Indianapolis, Indiana

 
     IN THE COURT OF APPEALS OF INDIANA

BANK OF NEW YORK, TRUSTEE, ) ) Appellant-Plaintiff, ) ) vs. ) No. 29A02-0212-CV-1057 ) STEPHEN H. NALLY, HIRAM NALLY, ) EILEEN NALLY, STATE OF INDIANA, ) MARINA LIMITED PARTNERSHIP, ) ) Appellees-Defendants. ) ) __________________________________________ ) ) TOD D. OWENS AND PAMELA E. OWENS, ) ) Appellees-Third-Party Plaintiffs, ) ) vs. ) ) STEPHEN N. NALLY, ) BANK OF NEW YORK TRUSTEE, ) SHAE WILES, MICHAEL MIZE, ) INTERNAL REVENUE SERVICE, ET.AL., ) ) Appellees-Third-Party Defendants. )

 
    APPEAL FROM THE HAMILTON SUPERIOR COURT
    The Honorable Jerry M. Barr, Judge
Cause No. 48D03-9808-CP-758

 
 
    January 15, 2004

    OPINION ON REHEARING- FOR PUBLICATION

VAIDIK, Judge
 
    Bank of New York petitions for rehearing on Bank of New York v. Nally, 790 N.E.2d 1071 (Ind. Ct. App. 2003). In that opinion, we found that a purchaser of real property is held to constructive notice of those documents recorded in the grantor-grantee index and the mortgagor-mortgagee index. In arriving at this conclusion, we distinguished Hartig v. Stratman, 729 N.E.2d 237 (Ind. Ct. App. 2000), reh'g denied.
In Hartig, John Connell sold real property to Sean Holmes.

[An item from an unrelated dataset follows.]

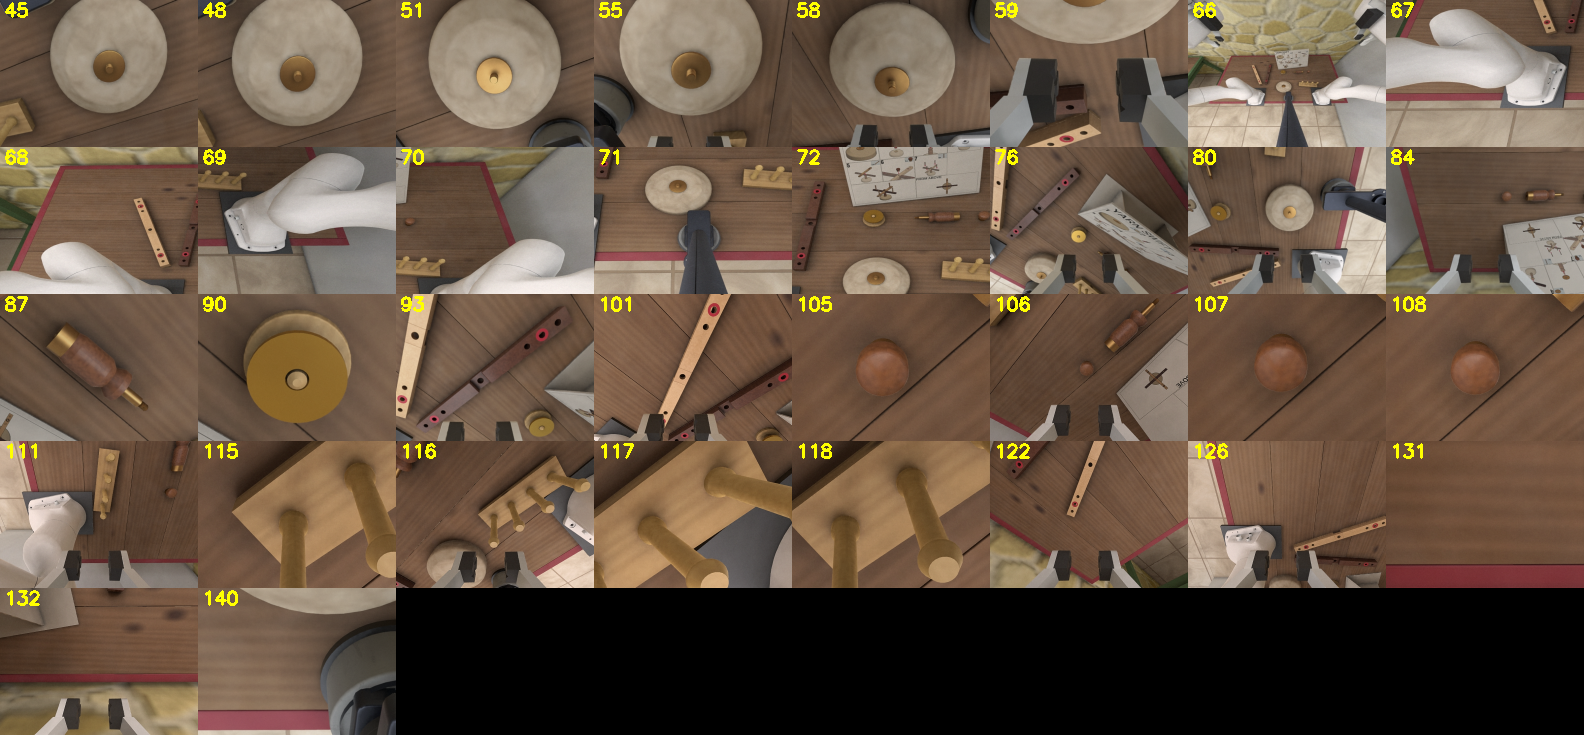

On the same day, Connell also gave an easement over the same property to the Stratmans. Thereafter, Holmes recorded his deed one minute before the Stratmans recorded their easement. Holmes subsequently sold the property to Timothy Hartig, who did not know about the easement and refused to honor it. This Court determined that Hartig was not deemed to have constructive knowledge of the easement because a search of the grantor-grantee index would not have disclosed it. Id. at 240. In distinguishing the instant case from Hartig, in our original opinion we transposed the names of Holmes and Hartig in our discussion of the recording sequence. Despite this transposition, we continue to find that Hartig is inapposite because it dealt with an easement instead of a mortgage. Because Indiana Code § 36-2-11-12(b) requires mortgages to be kept in a separate index from the grantor-grantee index, we stand by our previous holding that Bank of New York is held to constructive notice of documents contained in both indexes.
    The petition for rehearing is granted. We affirm our original opinion in all respects, except as clarified in this opinion on rehearing.
FRIEDLANDER, J., and ROBB, J., concur.